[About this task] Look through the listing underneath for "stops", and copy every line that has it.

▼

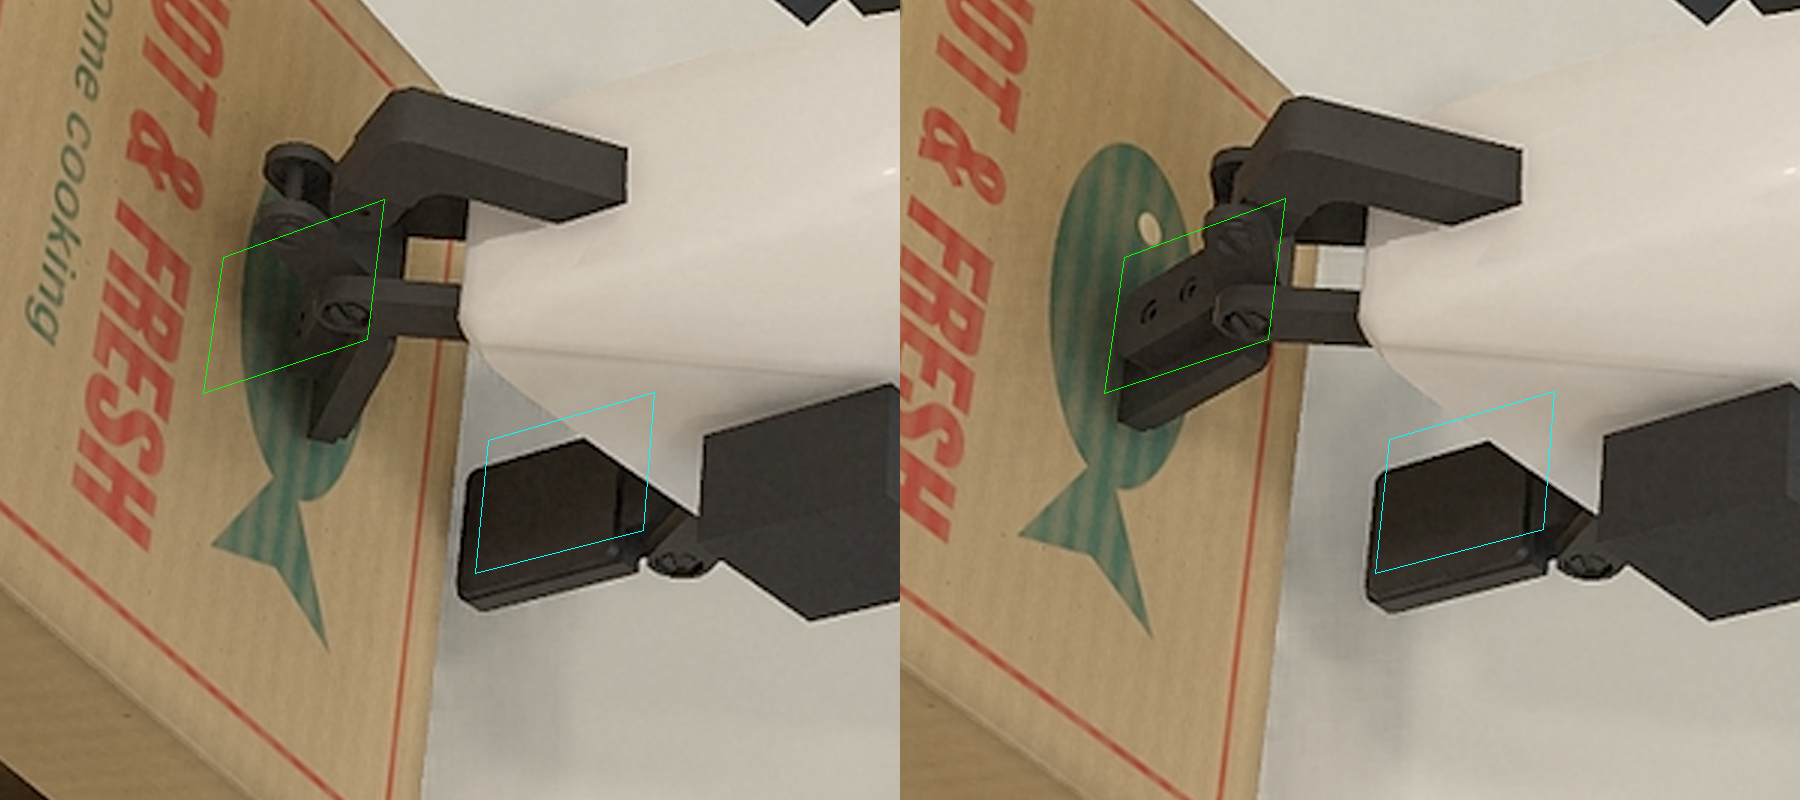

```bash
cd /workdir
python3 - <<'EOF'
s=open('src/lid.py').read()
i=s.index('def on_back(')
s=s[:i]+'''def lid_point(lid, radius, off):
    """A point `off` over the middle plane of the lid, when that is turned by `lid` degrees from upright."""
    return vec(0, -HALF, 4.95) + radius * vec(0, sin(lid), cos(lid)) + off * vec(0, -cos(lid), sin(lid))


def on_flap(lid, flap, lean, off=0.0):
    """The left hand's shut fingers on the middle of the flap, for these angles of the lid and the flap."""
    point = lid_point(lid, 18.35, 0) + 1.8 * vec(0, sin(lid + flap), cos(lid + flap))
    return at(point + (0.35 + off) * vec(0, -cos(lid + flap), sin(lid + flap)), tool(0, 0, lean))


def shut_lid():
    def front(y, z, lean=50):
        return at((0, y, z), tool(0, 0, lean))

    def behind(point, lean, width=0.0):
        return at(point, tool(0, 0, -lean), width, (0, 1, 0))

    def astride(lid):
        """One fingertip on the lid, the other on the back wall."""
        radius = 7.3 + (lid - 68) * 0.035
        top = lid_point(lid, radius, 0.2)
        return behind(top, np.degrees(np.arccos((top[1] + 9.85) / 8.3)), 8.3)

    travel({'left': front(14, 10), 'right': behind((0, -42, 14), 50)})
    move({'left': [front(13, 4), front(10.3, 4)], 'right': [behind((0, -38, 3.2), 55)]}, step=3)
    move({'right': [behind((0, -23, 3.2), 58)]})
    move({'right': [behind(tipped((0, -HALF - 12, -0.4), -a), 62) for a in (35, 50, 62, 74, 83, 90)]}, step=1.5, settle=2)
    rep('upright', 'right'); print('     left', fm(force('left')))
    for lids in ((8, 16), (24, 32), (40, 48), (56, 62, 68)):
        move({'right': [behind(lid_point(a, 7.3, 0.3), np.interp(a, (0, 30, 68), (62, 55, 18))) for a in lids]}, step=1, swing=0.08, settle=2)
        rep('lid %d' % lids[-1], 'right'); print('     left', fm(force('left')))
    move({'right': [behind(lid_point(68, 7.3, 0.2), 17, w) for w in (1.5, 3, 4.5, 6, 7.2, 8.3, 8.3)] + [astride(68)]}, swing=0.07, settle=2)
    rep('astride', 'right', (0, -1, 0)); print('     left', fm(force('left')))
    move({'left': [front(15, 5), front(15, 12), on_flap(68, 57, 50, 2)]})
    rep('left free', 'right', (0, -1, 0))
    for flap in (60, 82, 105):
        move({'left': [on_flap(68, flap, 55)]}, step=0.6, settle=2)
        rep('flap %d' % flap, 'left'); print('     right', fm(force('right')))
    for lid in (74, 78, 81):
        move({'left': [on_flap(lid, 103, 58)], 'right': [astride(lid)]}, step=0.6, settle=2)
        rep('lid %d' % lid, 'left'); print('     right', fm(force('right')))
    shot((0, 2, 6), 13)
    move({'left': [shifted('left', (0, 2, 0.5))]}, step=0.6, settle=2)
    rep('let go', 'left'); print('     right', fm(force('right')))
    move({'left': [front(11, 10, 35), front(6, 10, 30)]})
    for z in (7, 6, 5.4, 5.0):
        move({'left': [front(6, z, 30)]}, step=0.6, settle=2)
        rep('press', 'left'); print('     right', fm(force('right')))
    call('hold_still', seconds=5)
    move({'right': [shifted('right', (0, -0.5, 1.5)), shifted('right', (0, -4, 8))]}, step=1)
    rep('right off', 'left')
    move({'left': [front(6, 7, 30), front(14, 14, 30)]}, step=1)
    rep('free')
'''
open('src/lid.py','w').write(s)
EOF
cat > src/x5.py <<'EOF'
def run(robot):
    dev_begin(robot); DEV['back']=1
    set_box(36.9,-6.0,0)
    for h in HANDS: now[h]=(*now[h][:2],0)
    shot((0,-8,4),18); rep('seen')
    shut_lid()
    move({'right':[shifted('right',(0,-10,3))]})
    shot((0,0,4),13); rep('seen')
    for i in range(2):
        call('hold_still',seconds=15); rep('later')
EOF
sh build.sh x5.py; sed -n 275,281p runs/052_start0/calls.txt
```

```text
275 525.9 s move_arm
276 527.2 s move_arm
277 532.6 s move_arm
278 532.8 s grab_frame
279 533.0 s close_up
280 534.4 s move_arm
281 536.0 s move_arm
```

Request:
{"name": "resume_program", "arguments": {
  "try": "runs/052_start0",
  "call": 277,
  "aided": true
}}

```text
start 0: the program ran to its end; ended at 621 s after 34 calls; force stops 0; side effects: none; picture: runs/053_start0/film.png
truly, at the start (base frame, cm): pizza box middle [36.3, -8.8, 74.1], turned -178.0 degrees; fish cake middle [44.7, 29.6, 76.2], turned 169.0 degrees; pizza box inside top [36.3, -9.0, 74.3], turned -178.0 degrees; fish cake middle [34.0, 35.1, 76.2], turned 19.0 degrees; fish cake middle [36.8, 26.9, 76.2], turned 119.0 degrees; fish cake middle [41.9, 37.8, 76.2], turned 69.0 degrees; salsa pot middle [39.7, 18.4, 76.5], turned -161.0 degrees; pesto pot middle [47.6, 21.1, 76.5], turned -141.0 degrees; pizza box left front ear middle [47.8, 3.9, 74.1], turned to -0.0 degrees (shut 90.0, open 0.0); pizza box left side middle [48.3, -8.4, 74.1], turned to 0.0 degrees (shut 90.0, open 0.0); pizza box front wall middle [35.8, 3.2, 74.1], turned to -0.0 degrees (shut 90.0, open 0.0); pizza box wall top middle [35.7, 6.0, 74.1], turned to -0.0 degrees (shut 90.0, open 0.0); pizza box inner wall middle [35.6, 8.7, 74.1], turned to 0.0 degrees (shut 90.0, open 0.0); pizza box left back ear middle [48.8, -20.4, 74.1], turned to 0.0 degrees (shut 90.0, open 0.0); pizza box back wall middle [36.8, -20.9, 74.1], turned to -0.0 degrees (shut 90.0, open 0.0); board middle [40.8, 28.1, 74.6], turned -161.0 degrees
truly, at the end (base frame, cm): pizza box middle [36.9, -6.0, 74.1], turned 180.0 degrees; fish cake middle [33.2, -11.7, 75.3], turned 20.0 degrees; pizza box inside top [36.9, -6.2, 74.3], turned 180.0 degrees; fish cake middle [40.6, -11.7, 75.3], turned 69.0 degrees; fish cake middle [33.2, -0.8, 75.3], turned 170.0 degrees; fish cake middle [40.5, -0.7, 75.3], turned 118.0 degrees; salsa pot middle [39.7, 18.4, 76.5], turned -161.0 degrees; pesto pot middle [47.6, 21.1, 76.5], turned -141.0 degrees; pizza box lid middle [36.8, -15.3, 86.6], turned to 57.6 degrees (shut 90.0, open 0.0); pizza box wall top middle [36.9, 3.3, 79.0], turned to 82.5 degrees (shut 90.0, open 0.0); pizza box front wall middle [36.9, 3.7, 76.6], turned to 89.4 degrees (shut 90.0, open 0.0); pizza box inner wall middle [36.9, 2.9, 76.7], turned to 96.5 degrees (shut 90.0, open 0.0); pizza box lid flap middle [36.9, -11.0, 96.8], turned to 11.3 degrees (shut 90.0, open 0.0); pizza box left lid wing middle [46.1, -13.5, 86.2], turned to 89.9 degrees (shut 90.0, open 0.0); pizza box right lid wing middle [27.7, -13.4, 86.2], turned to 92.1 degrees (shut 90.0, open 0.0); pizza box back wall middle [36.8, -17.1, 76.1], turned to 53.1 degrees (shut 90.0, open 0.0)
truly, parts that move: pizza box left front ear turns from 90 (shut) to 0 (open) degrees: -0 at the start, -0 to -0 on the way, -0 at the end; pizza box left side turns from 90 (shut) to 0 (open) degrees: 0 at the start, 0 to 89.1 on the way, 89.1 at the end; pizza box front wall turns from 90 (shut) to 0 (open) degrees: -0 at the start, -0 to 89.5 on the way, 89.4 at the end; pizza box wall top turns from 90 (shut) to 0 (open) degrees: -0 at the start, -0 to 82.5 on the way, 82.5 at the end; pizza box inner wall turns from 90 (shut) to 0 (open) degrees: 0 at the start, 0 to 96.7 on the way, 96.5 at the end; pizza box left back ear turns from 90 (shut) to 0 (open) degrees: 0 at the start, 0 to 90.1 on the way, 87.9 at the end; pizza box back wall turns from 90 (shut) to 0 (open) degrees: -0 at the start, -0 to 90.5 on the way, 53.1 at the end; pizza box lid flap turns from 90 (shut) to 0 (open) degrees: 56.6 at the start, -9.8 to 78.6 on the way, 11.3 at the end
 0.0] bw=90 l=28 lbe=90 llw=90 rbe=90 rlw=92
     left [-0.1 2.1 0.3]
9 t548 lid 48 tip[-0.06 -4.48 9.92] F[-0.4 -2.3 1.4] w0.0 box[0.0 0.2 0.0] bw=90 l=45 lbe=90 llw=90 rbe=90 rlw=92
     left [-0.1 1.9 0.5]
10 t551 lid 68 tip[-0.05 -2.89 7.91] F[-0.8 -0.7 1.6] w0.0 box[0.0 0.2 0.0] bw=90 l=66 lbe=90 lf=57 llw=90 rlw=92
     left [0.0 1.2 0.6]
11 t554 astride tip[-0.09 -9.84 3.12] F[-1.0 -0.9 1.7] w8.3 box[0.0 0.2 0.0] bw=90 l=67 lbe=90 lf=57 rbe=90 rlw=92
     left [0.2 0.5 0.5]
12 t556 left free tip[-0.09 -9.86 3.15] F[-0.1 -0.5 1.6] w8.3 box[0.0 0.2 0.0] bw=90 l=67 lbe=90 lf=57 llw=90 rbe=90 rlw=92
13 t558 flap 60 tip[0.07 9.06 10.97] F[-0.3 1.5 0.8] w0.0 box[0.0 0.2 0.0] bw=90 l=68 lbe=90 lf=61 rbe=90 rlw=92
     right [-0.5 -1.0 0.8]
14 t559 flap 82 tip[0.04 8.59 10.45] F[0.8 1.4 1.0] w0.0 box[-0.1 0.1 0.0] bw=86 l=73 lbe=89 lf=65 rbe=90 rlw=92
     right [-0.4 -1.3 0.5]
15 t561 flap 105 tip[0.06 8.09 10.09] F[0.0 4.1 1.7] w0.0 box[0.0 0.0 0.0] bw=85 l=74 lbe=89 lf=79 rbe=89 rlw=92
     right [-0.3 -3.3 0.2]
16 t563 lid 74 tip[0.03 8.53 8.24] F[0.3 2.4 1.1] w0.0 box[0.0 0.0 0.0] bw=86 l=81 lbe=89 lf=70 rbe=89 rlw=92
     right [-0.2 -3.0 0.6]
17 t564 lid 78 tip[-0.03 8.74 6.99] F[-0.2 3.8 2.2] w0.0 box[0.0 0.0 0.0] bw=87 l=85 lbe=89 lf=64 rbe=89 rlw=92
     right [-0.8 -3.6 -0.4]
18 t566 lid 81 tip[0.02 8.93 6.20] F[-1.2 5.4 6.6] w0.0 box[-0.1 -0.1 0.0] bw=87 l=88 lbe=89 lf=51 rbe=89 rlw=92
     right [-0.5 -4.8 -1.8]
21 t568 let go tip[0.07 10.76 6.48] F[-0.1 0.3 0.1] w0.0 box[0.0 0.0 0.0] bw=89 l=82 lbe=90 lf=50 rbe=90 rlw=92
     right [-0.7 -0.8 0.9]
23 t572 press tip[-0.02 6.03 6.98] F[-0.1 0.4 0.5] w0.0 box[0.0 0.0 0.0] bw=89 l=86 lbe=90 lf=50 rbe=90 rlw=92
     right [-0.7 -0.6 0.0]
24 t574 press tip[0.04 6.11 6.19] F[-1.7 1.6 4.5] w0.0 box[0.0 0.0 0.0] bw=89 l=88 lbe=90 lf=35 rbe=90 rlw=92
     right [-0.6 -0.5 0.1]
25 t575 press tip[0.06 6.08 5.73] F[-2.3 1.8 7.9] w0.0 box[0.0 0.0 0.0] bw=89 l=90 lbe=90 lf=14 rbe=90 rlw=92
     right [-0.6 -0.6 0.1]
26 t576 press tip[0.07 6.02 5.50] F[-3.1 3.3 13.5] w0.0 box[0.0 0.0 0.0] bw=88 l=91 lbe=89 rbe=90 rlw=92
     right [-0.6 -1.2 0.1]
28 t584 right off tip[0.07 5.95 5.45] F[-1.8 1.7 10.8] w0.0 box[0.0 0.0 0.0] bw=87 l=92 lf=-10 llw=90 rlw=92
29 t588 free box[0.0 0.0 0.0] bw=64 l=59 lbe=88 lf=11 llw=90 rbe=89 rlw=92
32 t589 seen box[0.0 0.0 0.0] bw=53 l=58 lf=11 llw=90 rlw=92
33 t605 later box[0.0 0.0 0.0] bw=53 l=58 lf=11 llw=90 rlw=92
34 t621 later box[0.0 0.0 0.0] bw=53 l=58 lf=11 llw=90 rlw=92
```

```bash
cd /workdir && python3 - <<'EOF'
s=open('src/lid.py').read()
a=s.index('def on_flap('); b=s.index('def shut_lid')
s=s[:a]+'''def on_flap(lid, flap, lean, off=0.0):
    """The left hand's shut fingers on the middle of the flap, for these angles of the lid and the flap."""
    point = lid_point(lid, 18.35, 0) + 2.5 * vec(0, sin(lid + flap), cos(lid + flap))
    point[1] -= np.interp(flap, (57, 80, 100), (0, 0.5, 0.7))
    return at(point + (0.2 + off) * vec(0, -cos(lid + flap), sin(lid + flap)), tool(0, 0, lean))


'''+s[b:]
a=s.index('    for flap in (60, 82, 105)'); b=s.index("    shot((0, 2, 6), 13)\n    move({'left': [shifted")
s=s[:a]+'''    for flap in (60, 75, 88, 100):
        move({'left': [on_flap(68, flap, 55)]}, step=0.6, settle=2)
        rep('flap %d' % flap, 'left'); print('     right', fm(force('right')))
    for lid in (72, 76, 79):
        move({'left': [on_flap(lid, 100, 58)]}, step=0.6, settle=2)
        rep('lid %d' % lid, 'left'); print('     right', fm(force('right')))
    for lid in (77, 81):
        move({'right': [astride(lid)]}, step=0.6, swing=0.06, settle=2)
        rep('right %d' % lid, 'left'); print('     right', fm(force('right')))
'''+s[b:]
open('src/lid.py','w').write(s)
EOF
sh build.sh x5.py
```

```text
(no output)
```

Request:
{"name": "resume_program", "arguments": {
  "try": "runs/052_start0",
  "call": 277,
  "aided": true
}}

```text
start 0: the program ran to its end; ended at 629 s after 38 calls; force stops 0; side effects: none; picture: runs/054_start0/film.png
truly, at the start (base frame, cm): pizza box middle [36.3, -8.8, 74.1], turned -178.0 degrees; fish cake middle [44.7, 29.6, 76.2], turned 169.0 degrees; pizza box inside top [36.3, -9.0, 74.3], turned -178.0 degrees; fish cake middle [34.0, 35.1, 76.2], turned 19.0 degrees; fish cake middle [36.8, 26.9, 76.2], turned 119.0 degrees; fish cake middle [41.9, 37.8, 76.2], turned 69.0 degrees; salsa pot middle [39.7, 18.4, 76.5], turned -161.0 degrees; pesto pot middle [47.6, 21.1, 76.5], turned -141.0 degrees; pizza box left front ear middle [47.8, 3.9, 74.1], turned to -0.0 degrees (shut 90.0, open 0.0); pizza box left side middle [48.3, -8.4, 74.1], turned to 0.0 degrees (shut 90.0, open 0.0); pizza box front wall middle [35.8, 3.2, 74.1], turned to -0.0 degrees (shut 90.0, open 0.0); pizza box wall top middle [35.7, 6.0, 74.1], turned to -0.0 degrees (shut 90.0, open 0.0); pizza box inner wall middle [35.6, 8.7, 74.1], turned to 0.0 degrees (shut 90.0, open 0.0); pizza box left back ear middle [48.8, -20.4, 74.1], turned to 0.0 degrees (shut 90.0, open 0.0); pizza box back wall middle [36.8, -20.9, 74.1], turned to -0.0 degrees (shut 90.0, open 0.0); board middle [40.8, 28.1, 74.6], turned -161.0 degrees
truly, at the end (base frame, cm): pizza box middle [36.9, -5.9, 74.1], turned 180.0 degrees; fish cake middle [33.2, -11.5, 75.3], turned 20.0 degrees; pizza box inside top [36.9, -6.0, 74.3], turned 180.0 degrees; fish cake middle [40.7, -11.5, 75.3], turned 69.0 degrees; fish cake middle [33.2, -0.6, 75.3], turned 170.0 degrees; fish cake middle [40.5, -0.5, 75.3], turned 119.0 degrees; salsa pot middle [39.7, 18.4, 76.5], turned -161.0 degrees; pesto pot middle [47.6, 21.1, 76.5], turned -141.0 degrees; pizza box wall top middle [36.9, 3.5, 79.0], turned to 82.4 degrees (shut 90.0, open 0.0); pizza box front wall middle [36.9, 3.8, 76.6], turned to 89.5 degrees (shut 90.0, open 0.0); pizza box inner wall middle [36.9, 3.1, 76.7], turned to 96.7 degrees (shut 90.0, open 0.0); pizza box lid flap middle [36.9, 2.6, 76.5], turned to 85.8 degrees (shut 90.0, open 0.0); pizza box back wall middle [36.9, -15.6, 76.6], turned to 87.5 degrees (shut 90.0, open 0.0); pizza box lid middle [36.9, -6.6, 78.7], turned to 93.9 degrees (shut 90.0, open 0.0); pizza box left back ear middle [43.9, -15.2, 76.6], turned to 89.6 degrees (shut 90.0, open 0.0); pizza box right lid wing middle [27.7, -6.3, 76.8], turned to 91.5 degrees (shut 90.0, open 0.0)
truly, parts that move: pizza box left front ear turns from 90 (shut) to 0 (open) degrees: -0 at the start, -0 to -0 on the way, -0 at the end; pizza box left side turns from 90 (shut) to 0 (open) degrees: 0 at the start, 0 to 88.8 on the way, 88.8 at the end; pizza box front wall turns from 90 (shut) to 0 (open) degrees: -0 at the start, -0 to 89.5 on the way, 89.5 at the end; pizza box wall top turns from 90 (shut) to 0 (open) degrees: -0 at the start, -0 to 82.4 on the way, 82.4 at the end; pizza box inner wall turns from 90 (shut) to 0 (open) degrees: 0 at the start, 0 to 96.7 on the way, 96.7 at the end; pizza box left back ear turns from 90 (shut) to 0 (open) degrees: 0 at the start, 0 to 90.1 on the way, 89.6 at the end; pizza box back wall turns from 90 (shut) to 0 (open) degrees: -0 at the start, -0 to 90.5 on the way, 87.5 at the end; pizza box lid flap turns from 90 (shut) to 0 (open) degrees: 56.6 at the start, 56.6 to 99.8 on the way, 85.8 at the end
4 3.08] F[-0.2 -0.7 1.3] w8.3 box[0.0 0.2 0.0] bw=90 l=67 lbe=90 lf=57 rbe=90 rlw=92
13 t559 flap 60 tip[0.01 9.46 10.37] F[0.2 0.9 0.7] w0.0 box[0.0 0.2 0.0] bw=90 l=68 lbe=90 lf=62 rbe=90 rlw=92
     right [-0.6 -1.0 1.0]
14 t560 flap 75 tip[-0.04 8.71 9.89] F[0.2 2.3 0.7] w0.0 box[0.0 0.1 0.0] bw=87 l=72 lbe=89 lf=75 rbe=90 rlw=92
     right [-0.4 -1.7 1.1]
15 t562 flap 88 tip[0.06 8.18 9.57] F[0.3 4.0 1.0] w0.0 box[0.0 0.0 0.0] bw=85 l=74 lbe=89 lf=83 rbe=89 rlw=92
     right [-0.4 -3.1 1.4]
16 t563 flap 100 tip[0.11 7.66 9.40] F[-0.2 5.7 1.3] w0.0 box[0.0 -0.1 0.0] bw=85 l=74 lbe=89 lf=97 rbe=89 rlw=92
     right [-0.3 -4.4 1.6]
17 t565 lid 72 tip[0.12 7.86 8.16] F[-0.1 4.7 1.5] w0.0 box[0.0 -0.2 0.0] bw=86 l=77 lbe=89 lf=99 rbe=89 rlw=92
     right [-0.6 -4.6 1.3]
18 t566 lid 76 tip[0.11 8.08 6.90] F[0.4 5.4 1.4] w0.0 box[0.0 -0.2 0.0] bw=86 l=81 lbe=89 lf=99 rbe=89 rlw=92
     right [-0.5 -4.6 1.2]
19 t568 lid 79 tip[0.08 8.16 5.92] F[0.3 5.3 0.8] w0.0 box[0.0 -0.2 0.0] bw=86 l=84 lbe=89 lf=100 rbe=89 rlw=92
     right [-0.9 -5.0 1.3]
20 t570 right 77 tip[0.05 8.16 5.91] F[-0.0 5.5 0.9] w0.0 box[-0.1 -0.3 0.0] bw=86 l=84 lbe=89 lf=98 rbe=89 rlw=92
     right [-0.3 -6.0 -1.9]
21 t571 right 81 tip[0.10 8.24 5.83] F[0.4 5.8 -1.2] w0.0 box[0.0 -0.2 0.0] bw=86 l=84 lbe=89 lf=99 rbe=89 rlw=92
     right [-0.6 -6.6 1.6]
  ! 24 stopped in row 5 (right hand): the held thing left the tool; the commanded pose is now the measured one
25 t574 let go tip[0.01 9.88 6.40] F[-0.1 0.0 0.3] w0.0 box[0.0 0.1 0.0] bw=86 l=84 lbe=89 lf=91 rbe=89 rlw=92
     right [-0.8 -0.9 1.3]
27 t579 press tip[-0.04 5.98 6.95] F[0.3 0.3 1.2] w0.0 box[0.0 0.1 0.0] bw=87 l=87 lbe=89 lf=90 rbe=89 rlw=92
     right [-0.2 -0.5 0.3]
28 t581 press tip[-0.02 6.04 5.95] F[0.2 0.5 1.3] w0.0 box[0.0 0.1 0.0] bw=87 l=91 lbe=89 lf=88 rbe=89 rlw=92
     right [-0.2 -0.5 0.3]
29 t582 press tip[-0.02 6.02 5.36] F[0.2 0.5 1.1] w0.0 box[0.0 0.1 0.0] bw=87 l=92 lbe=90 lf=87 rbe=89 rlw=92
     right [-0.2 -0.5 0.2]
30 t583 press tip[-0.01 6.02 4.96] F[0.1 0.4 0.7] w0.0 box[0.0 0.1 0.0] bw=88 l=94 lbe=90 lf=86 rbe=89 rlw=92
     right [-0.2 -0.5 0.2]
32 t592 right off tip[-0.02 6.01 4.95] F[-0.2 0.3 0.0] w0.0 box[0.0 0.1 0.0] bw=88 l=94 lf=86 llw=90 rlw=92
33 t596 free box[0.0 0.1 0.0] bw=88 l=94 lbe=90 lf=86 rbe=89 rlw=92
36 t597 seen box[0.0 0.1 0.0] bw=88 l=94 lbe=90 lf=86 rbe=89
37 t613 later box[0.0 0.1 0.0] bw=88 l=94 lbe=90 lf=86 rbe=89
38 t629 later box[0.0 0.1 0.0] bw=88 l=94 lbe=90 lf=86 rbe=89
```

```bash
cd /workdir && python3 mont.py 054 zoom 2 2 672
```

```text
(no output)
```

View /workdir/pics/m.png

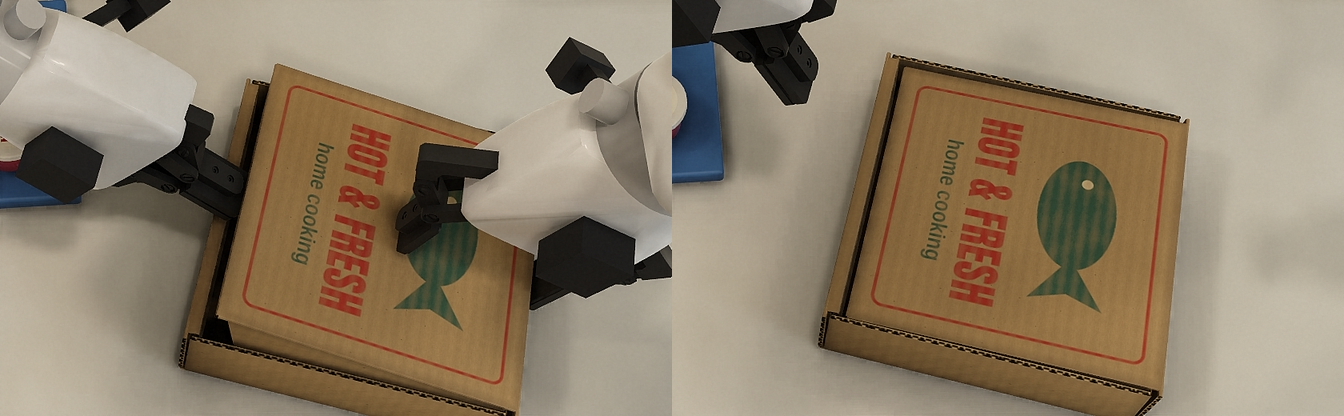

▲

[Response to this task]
start 0: the program ran to its end; ended at 621 s after 34 calls; force stops 0; side effects: none; picture: runs/053_start0/film.png
start 0: the program ran to its end; ended at 629 s after 38 calls; force stops 0; side effects: none; picture: runs/054_start0/film.png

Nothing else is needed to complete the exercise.